Потом это закончится.
* * *
Туда-сюда… туда-сюда…
Я прислушалась к звуку пилы, пытаясь вырваться из глубокого сна. Он был куда крепче, чем обычный сон. Он был чем-то усилен — каким-то веществом. Шум не стихал. Даже после того, как мои глаза полностью открылись и остановились на белой плитке потолка, я все еще слышала его.
Пила влетела в дерево, скользя так быстро, что я удивилась, как Уолтеру удавалось удерживать хватку. Теплый свет лился на потолок. Он смягчал то, что было мучительно ярким оттенком белого. Но хотя цвет для моих глаз смягчился, шум все еще присутствовал. Такой же громкий и неистовый, как в тот момент, когда я впервые услышала его.
Мне напомнили, что у меня была одна работа — одна очень важная задача, которая поможет Уолтеру и мне пережить эту ненормально суровую зиму.
Я вдохнула сквозь зубы, нашла слюну, чтобы прохрипеть:
— Черви.
Шум тут же пропал. Тишина ворвалась в мои уши и набухла, пока они не начали звенеть.

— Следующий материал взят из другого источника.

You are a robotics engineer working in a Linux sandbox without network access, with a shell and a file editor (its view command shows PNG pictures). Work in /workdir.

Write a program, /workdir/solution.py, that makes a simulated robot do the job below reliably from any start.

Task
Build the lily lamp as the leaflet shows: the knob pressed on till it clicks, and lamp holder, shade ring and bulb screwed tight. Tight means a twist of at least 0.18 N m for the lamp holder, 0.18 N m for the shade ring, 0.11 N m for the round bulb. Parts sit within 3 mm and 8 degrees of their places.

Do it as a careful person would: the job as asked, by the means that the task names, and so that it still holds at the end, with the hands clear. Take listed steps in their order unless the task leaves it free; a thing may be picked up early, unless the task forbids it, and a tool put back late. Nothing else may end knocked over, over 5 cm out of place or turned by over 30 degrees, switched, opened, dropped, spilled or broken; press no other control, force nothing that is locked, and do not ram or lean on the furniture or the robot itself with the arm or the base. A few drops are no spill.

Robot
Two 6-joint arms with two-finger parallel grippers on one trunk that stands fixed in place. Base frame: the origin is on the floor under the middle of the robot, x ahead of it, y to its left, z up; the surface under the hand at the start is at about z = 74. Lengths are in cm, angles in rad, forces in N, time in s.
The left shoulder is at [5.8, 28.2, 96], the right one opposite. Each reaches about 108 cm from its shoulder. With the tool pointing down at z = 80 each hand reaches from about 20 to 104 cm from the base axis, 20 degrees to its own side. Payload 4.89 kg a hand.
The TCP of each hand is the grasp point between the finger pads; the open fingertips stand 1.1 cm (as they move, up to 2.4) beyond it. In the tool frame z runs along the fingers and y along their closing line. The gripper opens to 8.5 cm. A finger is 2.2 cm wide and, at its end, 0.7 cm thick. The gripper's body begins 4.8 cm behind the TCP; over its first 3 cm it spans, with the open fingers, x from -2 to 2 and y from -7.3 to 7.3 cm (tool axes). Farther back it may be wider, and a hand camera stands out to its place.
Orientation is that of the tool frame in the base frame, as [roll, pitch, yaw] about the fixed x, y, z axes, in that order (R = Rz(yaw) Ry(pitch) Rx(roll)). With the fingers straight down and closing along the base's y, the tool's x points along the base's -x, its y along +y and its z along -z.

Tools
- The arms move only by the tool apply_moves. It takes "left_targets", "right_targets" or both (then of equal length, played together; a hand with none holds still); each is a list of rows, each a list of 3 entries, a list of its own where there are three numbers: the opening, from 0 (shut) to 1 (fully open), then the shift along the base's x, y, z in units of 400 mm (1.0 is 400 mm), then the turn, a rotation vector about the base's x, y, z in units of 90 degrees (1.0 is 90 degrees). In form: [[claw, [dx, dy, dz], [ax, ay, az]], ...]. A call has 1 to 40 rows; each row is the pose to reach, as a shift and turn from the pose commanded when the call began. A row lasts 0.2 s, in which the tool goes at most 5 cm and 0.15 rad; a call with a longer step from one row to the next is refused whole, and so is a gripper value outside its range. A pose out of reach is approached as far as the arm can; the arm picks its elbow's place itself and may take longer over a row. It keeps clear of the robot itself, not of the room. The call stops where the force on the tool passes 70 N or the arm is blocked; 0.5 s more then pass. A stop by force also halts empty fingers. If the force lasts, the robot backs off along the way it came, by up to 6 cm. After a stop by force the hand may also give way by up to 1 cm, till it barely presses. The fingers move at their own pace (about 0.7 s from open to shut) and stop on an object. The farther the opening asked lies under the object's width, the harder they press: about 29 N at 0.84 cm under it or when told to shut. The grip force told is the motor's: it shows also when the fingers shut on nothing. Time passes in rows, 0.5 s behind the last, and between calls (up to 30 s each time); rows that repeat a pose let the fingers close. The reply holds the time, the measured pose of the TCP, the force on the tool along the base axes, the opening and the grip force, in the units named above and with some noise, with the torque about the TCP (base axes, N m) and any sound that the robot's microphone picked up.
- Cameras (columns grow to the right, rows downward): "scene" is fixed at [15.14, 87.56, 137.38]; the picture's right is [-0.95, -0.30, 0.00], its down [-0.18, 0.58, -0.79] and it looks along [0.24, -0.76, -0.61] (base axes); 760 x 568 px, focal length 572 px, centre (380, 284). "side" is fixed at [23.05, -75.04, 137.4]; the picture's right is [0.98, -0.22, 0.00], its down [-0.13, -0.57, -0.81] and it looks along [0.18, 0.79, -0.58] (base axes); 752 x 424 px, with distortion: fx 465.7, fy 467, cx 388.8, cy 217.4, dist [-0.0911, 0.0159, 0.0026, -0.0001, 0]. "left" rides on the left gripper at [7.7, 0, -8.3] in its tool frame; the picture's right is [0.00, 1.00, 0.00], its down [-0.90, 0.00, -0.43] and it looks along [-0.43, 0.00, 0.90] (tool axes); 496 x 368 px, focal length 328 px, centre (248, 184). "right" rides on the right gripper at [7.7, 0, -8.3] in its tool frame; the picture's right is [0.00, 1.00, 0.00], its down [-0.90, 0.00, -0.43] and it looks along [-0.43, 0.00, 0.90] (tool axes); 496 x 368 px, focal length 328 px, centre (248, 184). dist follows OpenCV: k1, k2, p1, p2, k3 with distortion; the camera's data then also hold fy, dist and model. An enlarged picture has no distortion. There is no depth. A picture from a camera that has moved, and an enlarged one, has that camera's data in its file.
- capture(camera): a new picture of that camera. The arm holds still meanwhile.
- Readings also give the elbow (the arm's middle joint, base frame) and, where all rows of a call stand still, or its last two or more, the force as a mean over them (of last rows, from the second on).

Я со стоном замотала головой из стороны в сторону, пытаясь прочистить уши. Я вдруг поняла, что мне должно быть больно. Состояние, в котором я была, когда пришла в Учреждение, было немногим лучше, чем состояние яблока, скатившегося по двадцати трем пролетам бетонных ступеней.
Я должна быть слишком разбитой, чтобы быть кому-то полезной.
Но это странно… Я ничего не чувствовала.
Я повернула голову и попыталась понять, где я оказалась. Вроде, я была в какой-то спальне. Это не было похоже на мою спальню в Граните, где в стенах были прогрызены крысиные норы и всегда воняло мусором. Это и не было похоже на комнаты в лаборатории с тонкими матрасами и хрустящими бумажными простынями. Кровать, в которой я спала, была толстой и удобной; в комнате пахло чистотой. Не было ни визжащего холодильника, ни стока в полу — на случай, если я умру и кому-то придется убирать беспорядок шлангом.
Эта спальня была… хорошей.
Милой, будто я должна была пожить здесь какое-то время и радоваться этому.
Мой взгляд скользил по дальней стене, ища источник теплого оранжевого света. Стены были сделаны из бетона. Они не выглядели холодными, как стены санитарной комнаты. По ним тянулись мелкие сколы и трещинки. Рисунок прерывал врожденную суровость их кожи. Я жадно, почти в бреду разглядывала эти трещины до маленькой настольной лампы.
Светильник был простым: черная металлическая подставка и кремовый абажур. Я изучала стол, на котором он стоял, пытаясь решить, был он сделан из дерева или какого-то матового изогнутого металла, когда краем глаза заметила какое-то движение.
Я не думала, что могла так. Я не думала, что полностью исцелилась. Но когда я увидела молодую женщину, сидящую напротив меня, я вскочила на ноги.
— Ого… кто ты?
Она не ответила. Она сидела очень тихо и наблюдала, как я пыталась рассмотреть ее.
Эта женщина была примерно моего возраста. Она напоминала мне шерифа Кляйн: сумрак на губах и вокруг глаз, сумерки пробегают по всей длине ее гладких волос. В ее взгляде тоже были сумерки. Если бы она была человеком, ее глаза были бы такими же темными, как у Аши. Но они не были темными: они были серебристыми, пронзительного оттенка люминесцентного серо-белого цвета. Как зимняя луна, когда она проходит сквозь тонкую струйку облаков.